Venceu em 2007 o 4° Concurso FNLIJ/UKA Tamoios de Textos de Escritores Indígenas e recebeu menção honrosa em 2014. Neste mesmo ano, foi agraciado com a Medalha da Paz, do Movimento União Cultural, que em 2015, também lhe concedeu o Prêmio Litteratudo Monteiro Lobato. Em 2008 e 2014, foi indicado ao Prêmio da Ordem do Mérito Cultural da Presidência da República.

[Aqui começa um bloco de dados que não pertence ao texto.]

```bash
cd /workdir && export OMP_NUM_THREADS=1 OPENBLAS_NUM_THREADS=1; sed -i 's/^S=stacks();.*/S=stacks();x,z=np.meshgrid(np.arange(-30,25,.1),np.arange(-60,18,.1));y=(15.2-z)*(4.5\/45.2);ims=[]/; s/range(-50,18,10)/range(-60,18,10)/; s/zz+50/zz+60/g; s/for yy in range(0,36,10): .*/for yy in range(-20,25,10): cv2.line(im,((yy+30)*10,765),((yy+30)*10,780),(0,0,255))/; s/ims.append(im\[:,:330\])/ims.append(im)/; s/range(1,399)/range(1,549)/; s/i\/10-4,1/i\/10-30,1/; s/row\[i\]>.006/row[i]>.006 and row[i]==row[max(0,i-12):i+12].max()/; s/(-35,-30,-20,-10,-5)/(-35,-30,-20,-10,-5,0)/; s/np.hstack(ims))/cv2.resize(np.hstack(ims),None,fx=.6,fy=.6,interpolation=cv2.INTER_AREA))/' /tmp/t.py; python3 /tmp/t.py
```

Publicou os livros: A Onça e o Fogo (2009, Manole), Sapatos Trocados (2014, Paulinas), A Oncinha Lili (2014, Edebe) e A Boca da Noite (2016, Zit).

Sapatos Trocados recebeu em 2015 o selo altamente recomendável da Fundação Nacional do Livro Infantil e Juvenil (FNLIJ). Em 2017, a mesma entidade premiou também a obra A Boca da Noite, como melhor livro para crianças. No mesmo ano, esta publicação ficou ainda em terceiro lugar na categoria melhor livro infantil do 59ª Prêmio Jabuti, o mais importante prêmio literário do Brasil. Além disso tudo, recentemente Cristino Wapichana foi o único brasileiro entre os dez melhores livros infantis de 2017 do prêmio Peter Pan, da Suécia, com A Boca da Noite. Além do idioma sueco, esta obra também ganhou versões em dinamarquês.


Ina Carolina

Nascida em Boa Vista, atualmente vive em São Paulo. É escritora e ilustradora. Em 2015, lançou o quadrinho independente Apneia.

Junto com outros autores, Ina ganhou em 2017 o Prêmio Jabuti, na categoria Infantil Digital, com o livro Kidsbook Itaú Criança (2016, Agência África). Na obra, ela fez ilustrações para a história O Cabelo da Menina, escrita por Fernanda Takai, vocalista da banda Pato Fu. O livro também tem como autores: Marcelo Rubens Paiva e Alexandre Rampazo, Luis Fernando Verissimo e Willian Santiago, Adriana Carranca e Brunna Mancuso, Antonio Prata e Caio Bucaretchi.